I'm on vacation for the second half of this week, so it will be next week before I'm back. In case, you know, anyone's reading this.

Wednesday, August 03, 2005

My Childhood Crush on Michael J. Fox

It was only a little crush, and I suppose it was really on Alex P. Keaton, though I've always enjoyed Fox's work. His book was pretty good, too. His childhood was only minorly interesting, mostly because it was so typical, but the entire story of his acting career was quite interesting, and his account of living with Parkinson's Disease is quite fascinating. I had sort of wondered why he let himself be typecast for so long; it was because felt he needed to work on as many moneymaking products as fast as he could, to ensure his family had enough money when he couldn't work any more. He speaks so well of his wife, you know she must have SOME flaws. He loves his kids. Etc.

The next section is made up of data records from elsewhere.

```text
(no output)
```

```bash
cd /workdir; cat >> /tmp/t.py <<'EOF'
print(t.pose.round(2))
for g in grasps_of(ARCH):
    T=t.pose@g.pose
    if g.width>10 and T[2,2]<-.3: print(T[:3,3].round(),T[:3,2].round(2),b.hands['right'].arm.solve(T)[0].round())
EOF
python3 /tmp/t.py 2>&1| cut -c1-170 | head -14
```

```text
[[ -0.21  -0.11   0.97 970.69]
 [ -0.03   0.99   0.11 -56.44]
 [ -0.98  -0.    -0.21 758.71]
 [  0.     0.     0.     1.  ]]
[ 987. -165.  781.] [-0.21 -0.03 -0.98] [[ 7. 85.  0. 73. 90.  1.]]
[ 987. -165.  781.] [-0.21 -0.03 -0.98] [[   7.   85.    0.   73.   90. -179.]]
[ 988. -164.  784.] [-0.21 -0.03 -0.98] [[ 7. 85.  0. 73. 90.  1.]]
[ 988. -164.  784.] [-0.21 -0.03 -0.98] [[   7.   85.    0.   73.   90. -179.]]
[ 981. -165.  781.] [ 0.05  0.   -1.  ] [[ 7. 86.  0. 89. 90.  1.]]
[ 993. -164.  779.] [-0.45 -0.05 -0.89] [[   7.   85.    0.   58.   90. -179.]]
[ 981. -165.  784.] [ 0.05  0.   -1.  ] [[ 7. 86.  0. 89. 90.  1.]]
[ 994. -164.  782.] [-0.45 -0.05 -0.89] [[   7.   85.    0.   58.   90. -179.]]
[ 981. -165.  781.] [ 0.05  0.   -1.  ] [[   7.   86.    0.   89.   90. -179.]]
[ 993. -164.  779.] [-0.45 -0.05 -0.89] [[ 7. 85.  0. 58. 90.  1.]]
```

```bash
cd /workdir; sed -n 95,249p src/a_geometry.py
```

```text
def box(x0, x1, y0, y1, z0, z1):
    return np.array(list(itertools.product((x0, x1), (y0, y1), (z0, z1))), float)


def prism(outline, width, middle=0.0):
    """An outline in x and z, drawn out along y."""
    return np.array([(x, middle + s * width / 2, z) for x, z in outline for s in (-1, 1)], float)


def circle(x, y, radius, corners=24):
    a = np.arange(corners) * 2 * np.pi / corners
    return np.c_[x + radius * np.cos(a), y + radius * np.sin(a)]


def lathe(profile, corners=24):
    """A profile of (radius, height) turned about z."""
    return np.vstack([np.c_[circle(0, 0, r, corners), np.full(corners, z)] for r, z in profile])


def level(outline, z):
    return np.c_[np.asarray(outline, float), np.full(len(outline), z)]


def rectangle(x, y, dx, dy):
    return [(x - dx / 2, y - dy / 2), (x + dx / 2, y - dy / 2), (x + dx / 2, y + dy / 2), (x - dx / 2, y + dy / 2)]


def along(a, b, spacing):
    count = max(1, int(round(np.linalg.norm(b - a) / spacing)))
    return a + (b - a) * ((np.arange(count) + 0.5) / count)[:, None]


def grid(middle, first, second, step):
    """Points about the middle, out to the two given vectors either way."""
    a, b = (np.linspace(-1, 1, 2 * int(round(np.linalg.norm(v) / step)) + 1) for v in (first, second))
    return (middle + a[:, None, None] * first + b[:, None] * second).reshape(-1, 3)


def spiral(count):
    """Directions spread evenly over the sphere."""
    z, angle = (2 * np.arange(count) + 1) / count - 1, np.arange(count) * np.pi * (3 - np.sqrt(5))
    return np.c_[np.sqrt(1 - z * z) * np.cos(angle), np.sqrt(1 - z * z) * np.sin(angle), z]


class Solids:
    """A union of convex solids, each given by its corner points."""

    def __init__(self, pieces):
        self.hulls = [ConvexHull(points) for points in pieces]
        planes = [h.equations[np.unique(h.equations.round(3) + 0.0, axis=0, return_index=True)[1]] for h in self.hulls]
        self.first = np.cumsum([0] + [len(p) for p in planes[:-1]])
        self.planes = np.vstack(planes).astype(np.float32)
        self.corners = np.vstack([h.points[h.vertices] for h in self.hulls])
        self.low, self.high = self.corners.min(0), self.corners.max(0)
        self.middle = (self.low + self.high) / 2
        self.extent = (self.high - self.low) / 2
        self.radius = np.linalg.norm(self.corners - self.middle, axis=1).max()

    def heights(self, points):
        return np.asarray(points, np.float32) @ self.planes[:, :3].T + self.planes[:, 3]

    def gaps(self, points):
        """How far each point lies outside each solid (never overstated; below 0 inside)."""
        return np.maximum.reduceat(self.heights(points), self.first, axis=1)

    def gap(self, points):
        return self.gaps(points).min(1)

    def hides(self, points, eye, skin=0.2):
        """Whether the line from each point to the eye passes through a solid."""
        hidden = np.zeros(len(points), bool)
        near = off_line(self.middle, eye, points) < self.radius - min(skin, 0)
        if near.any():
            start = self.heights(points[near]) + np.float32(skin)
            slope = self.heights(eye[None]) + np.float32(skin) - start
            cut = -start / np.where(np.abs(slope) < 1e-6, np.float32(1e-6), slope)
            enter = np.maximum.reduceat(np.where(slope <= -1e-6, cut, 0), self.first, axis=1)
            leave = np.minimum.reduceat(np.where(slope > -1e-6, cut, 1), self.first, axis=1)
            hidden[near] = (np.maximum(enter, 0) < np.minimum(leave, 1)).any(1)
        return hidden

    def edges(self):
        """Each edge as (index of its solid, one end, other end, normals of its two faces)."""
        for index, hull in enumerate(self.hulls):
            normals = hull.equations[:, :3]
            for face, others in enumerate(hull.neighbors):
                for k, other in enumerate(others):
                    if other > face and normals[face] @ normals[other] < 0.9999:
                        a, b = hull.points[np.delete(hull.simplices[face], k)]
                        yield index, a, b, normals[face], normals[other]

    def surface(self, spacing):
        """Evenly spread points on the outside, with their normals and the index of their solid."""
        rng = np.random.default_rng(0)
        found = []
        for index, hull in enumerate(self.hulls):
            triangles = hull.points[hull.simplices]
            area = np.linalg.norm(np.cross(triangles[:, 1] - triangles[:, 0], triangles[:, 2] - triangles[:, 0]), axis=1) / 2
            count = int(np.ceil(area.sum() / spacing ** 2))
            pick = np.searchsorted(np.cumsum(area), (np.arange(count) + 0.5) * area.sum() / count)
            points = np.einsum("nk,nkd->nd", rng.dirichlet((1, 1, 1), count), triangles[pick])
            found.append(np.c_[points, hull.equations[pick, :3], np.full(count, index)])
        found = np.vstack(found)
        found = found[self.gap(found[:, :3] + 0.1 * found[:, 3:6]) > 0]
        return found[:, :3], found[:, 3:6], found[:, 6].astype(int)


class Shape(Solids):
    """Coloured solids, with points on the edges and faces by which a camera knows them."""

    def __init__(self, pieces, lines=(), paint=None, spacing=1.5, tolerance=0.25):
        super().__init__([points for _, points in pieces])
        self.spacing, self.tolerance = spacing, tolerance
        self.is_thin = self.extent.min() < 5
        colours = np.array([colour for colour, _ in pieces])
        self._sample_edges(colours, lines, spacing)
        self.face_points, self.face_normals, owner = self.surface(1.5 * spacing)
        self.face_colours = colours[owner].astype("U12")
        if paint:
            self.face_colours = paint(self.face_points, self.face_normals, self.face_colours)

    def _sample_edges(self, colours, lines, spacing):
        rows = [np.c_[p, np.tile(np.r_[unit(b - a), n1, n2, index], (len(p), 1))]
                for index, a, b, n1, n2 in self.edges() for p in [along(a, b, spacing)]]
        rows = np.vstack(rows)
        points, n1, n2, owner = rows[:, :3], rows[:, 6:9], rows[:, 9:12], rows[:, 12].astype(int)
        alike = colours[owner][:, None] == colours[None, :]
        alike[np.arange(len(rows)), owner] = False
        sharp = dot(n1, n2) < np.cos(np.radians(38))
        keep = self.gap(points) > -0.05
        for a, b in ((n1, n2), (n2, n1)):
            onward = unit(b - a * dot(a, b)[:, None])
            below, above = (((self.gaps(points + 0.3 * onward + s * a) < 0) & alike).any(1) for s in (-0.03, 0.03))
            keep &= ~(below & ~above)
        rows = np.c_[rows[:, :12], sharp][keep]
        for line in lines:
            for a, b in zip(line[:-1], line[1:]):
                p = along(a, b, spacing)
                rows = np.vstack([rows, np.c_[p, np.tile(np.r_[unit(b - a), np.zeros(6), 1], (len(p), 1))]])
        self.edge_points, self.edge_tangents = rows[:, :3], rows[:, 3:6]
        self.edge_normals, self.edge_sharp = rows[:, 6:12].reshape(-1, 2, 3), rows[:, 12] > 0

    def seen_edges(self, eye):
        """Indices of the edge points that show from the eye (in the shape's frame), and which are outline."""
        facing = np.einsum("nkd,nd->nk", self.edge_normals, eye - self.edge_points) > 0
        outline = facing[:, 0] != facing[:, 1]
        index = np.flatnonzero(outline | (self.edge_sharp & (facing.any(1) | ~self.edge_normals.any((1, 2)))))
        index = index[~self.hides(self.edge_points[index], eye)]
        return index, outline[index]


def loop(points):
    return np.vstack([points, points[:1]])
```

That's the one thing about the book, actually; he's telling the story of the parts of his life he really kind of screwed up, and he's trying to be pretty sincere, but he's also trying to be balanced, and you can see the balance tipping in his favor in some places. In telling the story of a fight with his brother right after the death of his father, he acknowledges that his renown caused stress to his family in that time (of course not his fault) and that he made a remark that was funny in his head but not out loud (happens to all of us), but he sidesteps the part where, you know, probably part of it was that fame actually HAD kind of gone to your head. He admits his own flaws, but in a very carefully screened and structured way.

I listened to it on tape, too. Fox (it's weird to call him that; that's how you talk about authors, not actors) read chapter 1 himself, and an actor read the rest. Fox's reading was quite good, though you could tell it wasn't terribly easy for him. Knowing he was sick, you could hear how words were sometimes swallowed and cut short. But his reading was much better than that of the actor--who overacted in some places, and hit a lot of words too hard.

Anyway, that's a lot to devote to that one book. In other news: I'm reading The Devil in the White City, which is really pushing the line between colorful nonfiction and fictionalized scenes, and doing it well. Also, I kind of wish I wasn't saving money for a wedding and a house and had the option of really pursuing this librarian thing. I don't know if I actually would, but right now quitting my job is not remotely an option (how do people who DON'T make large salaries buy houses anywhere NEAR this city?), so I just have to keep dreaming.